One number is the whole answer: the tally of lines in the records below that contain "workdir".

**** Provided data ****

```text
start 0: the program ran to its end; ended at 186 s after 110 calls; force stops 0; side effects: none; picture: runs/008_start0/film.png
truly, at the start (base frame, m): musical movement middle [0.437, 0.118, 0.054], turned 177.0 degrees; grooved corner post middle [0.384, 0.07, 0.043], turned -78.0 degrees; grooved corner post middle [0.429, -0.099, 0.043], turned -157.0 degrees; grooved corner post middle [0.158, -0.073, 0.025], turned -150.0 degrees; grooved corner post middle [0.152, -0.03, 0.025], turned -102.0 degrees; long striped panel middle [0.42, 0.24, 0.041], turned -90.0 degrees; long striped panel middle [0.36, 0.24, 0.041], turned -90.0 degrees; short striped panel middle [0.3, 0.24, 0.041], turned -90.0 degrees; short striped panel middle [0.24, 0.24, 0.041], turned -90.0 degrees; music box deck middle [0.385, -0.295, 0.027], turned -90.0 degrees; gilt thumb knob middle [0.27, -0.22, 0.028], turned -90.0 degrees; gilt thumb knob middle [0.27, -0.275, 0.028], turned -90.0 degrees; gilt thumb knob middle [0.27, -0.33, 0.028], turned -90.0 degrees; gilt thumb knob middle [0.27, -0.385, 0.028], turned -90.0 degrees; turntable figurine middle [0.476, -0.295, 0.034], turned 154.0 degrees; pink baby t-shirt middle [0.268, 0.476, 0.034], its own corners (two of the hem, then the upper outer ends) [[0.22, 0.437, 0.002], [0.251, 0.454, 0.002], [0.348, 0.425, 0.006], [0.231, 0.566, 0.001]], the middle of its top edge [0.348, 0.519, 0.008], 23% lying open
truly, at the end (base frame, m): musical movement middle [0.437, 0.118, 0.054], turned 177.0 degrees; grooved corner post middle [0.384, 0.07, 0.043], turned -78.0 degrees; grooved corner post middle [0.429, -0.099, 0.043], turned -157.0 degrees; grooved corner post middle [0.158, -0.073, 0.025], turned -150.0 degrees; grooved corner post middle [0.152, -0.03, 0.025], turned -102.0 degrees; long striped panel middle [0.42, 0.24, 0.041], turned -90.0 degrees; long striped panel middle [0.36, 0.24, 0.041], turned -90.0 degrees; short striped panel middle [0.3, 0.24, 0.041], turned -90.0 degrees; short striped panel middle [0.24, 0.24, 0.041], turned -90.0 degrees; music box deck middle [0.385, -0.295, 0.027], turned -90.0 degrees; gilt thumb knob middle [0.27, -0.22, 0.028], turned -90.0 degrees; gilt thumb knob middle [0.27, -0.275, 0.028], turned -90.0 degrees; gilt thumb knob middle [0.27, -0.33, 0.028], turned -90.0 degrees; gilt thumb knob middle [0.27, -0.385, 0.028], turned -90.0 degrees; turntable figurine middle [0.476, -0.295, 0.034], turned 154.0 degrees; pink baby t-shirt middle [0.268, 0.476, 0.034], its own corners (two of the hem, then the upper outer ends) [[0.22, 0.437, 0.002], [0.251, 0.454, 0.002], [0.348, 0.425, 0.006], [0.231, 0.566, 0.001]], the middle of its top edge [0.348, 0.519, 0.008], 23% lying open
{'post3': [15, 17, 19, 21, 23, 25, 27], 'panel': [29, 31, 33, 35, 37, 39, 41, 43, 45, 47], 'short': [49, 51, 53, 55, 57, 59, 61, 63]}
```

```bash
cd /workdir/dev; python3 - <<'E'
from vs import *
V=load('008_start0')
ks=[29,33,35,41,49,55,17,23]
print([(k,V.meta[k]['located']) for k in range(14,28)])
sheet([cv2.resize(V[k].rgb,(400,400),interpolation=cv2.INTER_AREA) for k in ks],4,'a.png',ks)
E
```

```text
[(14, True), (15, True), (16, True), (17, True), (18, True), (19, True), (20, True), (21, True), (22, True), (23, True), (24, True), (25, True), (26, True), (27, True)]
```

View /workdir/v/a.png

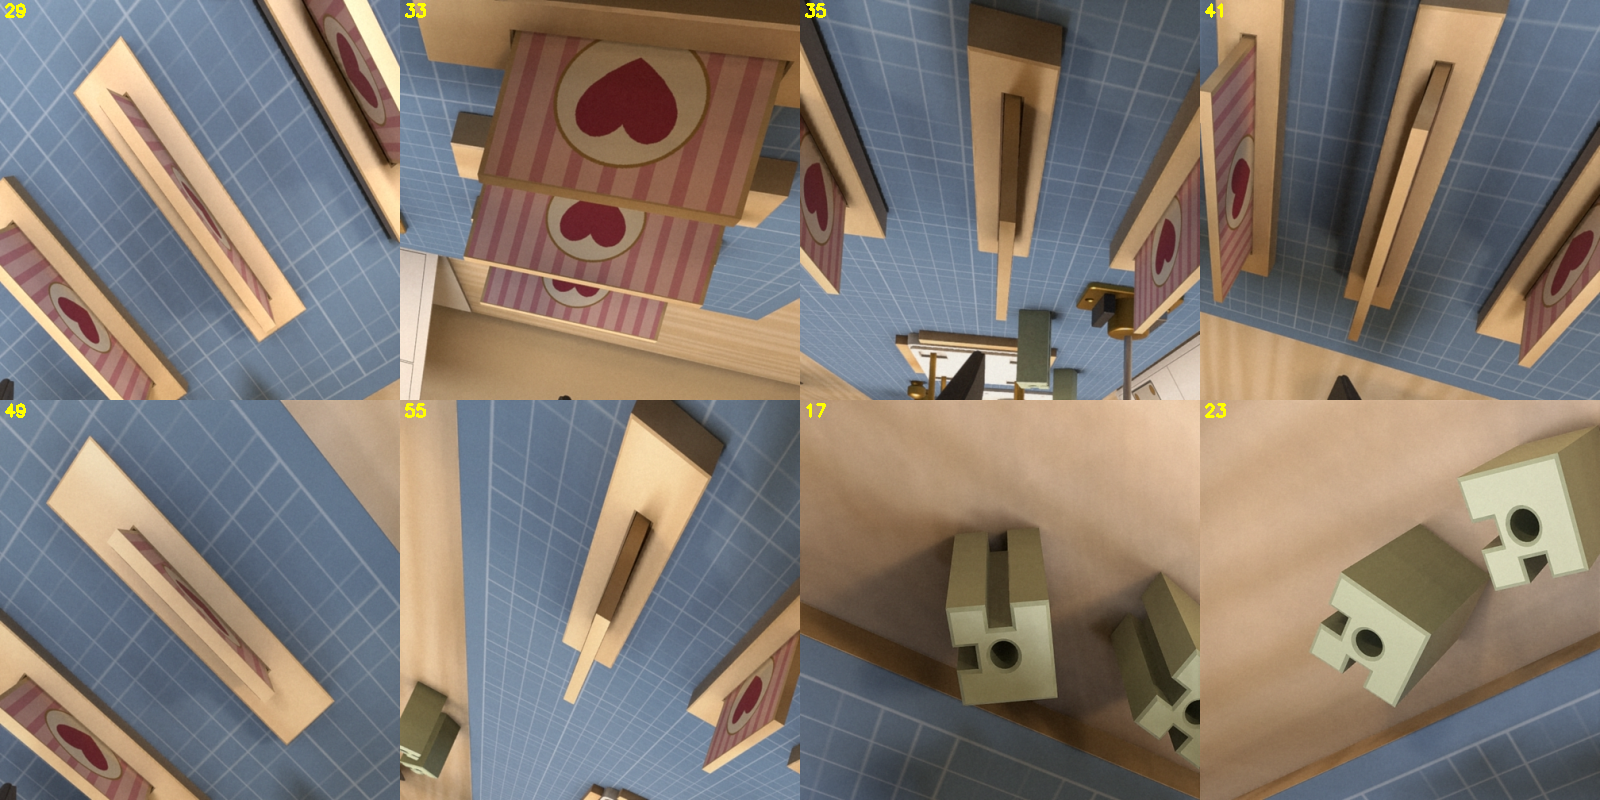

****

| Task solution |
2